MRI is also a valuable tool in assessing the extent of metastasis in cancer patients so the most effective cancer treatment plan can be determined. MRI also is used to evaluate a pet's joints, including bones, tendons, ligaments and soft tissue, when the cause of limping cannot be diagnosed with radiographs alone.

The MRI Procedure

Because the MRI equipment is expensive to purchase, house, maintain and operate, most general practice veterinarians do not have these machines. If your veterinarian recommends an MRI, he or she likely will refer you to a veterinary specialist facility. Before the day of your scheduled appointment, be sure to acquire a copy of your dog's medical history, including recent laboratory test results and any radiographs that have been taken. The veterinarian to whom you are referred will want to have all of the pieces of the puzzle when evaluating your dog's case and the MRI results.

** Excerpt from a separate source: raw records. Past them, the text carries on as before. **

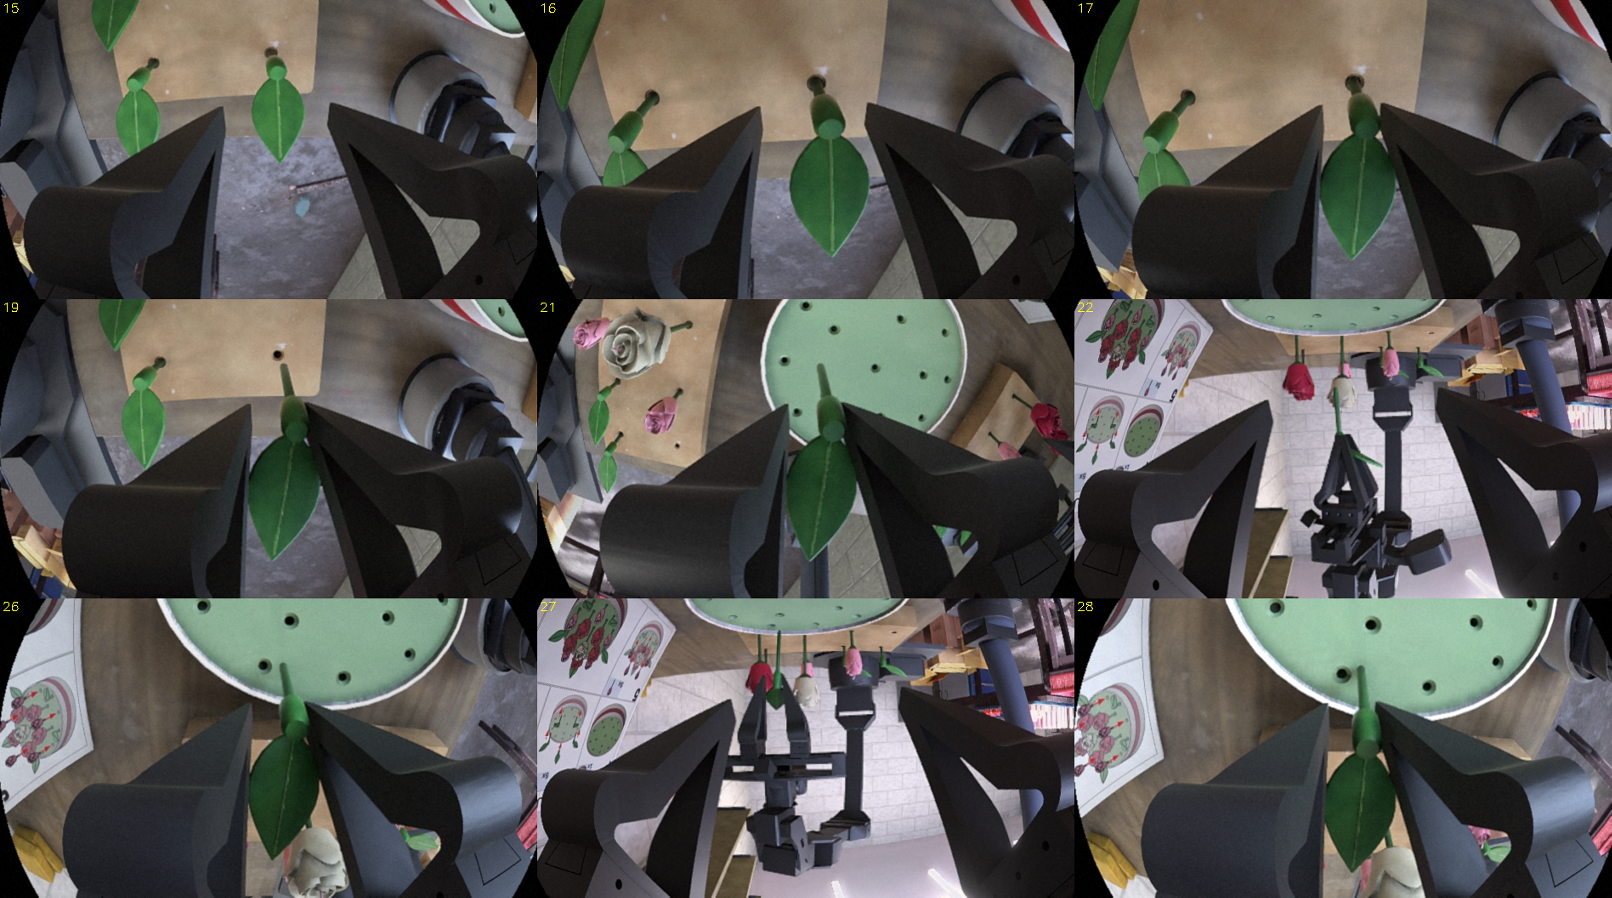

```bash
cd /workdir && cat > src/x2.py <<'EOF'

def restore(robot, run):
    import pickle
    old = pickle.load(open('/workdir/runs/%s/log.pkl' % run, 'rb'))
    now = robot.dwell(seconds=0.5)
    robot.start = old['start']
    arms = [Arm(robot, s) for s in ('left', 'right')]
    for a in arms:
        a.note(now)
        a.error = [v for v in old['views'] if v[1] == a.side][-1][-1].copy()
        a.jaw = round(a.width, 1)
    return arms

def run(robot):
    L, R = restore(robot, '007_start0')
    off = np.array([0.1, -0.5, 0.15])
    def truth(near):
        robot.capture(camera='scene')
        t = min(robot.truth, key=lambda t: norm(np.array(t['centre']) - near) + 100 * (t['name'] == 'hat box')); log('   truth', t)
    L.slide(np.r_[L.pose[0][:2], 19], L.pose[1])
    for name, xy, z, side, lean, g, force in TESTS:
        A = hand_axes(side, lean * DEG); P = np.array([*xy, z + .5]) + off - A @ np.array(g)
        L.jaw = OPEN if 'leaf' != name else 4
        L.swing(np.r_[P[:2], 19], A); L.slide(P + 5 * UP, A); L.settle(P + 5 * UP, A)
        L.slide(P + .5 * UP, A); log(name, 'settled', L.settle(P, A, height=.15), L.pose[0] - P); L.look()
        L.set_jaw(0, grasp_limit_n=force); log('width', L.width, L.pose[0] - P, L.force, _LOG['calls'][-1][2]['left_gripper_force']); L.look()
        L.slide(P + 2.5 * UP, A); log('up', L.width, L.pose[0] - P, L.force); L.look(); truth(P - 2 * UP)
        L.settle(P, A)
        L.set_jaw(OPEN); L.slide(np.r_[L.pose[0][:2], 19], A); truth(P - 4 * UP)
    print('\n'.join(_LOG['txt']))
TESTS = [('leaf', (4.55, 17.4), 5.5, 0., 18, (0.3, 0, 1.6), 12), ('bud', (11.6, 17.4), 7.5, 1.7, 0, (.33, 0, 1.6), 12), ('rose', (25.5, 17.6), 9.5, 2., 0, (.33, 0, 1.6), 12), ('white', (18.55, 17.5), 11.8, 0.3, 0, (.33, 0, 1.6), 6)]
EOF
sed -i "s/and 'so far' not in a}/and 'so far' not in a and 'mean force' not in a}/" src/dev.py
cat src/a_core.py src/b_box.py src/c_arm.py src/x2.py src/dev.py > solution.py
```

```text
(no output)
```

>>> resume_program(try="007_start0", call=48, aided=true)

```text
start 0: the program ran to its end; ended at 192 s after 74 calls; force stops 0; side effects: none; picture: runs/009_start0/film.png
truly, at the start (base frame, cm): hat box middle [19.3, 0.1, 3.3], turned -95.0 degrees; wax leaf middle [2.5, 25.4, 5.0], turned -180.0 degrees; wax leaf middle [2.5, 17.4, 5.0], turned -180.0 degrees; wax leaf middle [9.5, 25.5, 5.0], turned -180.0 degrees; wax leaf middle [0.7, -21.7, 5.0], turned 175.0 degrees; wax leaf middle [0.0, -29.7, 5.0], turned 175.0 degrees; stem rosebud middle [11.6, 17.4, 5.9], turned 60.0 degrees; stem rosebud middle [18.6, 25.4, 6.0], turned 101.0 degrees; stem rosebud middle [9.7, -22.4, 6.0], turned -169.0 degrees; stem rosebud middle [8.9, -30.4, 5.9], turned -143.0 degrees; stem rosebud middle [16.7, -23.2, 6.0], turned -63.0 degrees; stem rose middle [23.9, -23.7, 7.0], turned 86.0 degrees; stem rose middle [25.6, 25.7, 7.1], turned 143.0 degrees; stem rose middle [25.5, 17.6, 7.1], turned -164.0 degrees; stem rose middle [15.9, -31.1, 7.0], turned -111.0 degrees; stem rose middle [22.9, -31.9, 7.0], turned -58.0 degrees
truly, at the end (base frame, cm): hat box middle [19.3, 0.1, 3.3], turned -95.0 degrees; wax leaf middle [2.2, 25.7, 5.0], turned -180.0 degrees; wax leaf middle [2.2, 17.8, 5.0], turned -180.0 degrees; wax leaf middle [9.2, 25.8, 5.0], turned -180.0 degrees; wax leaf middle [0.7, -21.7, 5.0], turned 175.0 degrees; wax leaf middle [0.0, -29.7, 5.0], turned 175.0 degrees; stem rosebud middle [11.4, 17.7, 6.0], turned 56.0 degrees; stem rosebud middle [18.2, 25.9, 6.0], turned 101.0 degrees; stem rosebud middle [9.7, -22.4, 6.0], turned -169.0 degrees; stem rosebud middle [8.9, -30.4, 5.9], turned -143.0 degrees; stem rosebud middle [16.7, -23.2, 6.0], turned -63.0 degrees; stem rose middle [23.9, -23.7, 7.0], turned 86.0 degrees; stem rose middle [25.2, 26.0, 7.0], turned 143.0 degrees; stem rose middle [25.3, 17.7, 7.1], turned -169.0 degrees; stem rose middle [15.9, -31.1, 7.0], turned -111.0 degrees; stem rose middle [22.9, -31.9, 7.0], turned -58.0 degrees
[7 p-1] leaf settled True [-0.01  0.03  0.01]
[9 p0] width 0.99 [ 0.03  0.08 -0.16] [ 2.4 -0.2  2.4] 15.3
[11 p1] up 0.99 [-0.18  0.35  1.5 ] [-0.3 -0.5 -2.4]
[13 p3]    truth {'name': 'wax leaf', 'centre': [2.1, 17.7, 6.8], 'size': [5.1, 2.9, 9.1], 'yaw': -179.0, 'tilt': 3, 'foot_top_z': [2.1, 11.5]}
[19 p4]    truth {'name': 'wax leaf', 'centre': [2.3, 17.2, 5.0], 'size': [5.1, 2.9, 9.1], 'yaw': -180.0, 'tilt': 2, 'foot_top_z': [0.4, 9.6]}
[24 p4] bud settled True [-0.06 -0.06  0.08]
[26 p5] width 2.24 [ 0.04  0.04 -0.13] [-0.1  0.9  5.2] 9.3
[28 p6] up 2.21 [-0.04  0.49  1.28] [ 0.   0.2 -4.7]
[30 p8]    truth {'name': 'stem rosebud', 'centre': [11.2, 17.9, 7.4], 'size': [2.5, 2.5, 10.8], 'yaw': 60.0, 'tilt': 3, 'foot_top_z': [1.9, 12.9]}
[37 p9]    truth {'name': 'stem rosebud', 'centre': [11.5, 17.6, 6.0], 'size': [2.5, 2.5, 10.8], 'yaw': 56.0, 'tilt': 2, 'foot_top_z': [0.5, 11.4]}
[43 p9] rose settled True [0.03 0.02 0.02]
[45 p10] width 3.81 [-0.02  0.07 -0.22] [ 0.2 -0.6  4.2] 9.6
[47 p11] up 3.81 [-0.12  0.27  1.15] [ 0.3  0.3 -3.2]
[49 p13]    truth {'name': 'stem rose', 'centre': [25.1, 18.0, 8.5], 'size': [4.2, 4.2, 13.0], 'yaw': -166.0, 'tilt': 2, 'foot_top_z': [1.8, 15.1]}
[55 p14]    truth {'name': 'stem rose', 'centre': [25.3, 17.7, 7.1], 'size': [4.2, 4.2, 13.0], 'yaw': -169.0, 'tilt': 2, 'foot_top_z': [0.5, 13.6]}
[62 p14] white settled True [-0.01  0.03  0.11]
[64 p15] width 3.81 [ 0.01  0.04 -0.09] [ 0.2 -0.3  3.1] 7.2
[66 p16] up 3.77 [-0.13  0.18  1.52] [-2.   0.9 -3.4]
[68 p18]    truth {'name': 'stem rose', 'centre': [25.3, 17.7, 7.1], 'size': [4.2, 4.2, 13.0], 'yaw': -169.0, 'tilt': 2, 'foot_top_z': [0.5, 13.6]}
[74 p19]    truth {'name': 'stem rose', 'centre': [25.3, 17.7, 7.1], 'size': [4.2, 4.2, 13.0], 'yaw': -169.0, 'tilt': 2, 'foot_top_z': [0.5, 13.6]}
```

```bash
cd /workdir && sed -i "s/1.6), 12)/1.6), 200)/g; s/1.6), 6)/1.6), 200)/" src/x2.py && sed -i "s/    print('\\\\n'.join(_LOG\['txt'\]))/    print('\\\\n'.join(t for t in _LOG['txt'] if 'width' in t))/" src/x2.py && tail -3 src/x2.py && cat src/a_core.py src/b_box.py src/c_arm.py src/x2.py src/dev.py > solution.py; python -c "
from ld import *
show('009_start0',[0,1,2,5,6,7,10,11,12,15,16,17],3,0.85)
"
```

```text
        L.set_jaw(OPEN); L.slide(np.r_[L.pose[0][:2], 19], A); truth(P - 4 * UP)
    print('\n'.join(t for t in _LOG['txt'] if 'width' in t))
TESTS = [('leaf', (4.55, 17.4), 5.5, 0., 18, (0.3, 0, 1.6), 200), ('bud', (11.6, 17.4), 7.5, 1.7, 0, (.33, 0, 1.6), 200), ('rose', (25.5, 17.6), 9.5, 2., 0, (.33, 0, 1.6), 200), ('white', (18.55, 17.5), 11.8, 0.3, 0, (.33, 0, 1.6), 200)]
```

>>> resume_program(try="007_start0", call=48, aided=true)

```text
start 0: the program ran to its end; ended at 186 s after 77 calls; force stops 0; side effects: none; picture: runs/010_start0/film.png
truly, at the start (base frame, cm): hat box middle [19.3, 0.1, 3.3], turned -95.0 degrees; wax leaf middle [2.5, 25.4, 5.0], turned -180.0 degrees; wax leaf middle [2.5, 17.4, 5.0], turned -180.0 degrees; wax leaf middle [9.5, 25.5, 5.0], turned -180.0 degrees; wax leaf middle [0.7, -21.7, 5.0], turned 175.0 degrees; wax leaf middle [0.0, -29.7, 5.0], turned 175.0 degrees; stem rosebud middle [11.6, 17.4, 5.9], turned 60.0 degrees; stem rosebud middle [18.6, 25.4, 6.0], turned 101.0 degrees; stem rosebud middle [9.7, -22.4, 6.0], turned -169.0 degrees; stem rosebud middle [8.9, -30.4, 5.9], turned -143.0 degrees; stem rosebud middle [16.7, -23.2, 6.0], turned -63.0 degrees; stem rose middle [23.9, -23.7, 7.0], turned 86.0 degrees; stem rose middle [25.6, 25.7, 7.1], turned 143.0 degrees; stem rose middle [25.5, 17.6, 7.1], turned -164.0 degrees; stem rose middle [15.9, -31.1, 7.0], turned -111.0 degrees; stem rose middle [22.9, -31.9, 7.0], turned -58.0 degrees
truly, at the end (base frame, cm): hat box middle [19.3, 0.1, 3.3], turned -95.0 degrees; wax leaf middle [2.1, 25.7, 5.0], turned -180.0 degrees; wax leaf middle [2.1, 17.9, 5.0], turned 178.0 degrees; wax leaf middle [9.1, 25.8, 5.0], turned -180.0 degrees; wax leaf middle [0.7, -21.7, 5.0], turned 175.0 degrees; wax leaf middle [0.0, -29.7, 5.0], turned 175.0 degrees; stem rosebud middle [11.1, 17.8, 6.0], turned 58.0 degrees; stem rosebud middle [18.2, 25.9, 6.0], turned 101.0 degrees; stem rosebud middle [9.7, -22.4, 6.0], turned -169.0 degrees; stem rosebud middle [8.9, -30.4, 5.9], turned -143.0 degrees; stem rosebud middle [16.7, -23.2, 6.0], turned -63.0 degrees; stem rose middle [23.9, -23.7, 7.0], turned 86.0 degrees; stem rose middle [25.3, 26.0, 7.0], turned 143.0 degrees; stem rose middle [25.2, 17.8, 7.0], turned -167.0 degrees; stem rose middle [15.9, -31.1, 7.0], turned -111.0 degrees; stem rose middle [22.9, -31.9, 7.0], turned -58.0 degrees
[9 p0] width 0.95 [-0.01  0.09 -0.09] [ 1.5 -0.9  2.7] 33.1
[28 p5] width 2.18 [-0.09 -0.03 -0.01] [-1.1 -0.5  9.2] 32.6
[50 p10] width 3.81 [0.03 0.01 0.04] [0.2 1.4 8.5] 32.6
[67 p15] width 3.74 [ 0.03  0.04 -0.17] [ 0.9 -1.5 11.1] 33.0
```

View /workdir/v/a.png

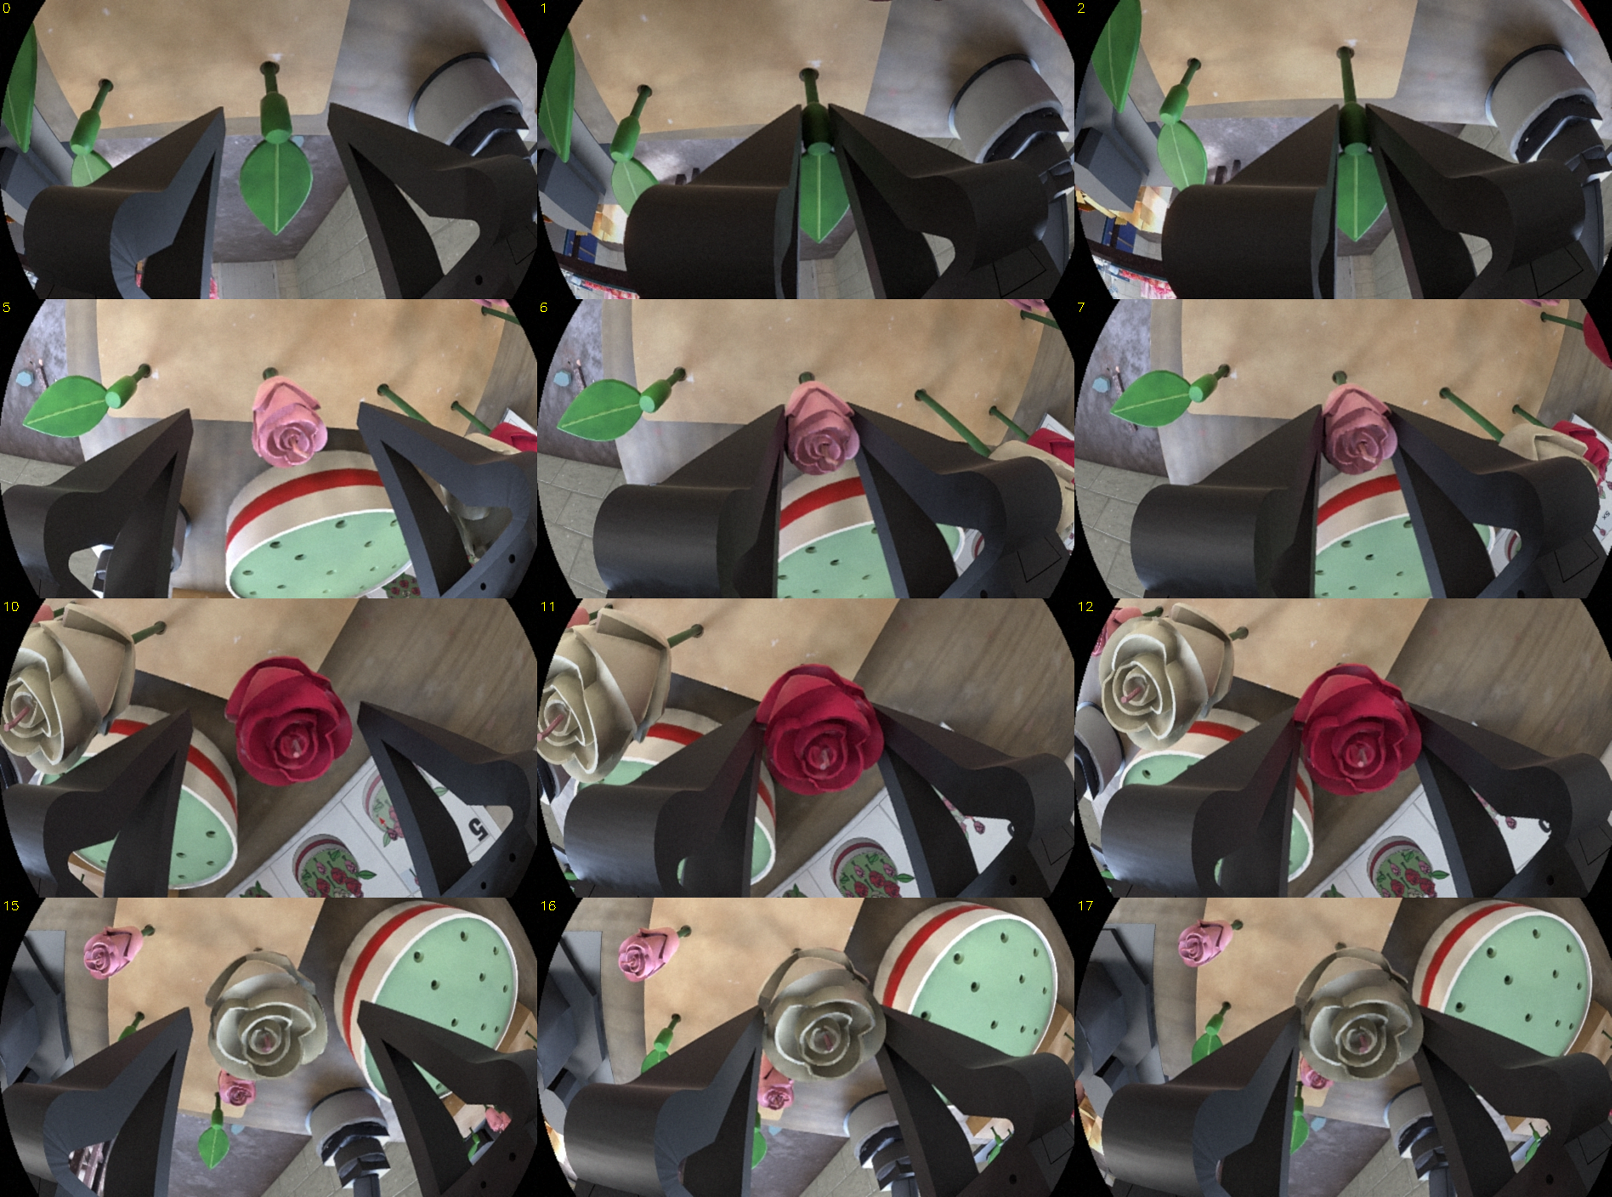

You will need to withhold your dog's food, starting the evening prior to the appointment. Once your dog is admitted into the hospital for the procedure, an intravenous catheter will be placed and fluid therapy will commence. This helps to keep your dog's blood pressure up while under anesthesia and helps to flush the anesthetic agents from his system more rapidly. Once he is anesthetized, the MRI scans are taken.

The imaging process can take as long as an hour to complete. Afterward, your dog is placed in a recovery ward where he will be monitored as he awakens from the anesthesia. The recovery time varies with each patient, but you can expect to be reunited with your dog when he is discharged from the hospital later that day. The MRI images will be evaluated by a board-certified veterinary radiologist.

Contraindications and Risks

Due to the strong magnetic power of the MRI machine, patients who have pacemakers or metallic implants cannot undergo MRI imaging. Animals who are being treated for trauma and hooked up to life support devices should not undergo MRI testing because the magnetic field may render these critical machines nonfunctional.

MRI is a safe imaging method. Ionized radiation is not utilized in MRI. The only risks associated with MRI screening are anesthetic complications. Precautions, such as performing preanesthetic blood panels, monitoring vital signs while your dog is under anesthesia and administering intravenous fluid therapy, are all taken to minimize the anesthetic risks.

If your veterinarian has recommended an MRI for your furry friend, be sure to address all of your questions and concerns with him or her and with the veterinary specialty center staff before your scheduled appointment.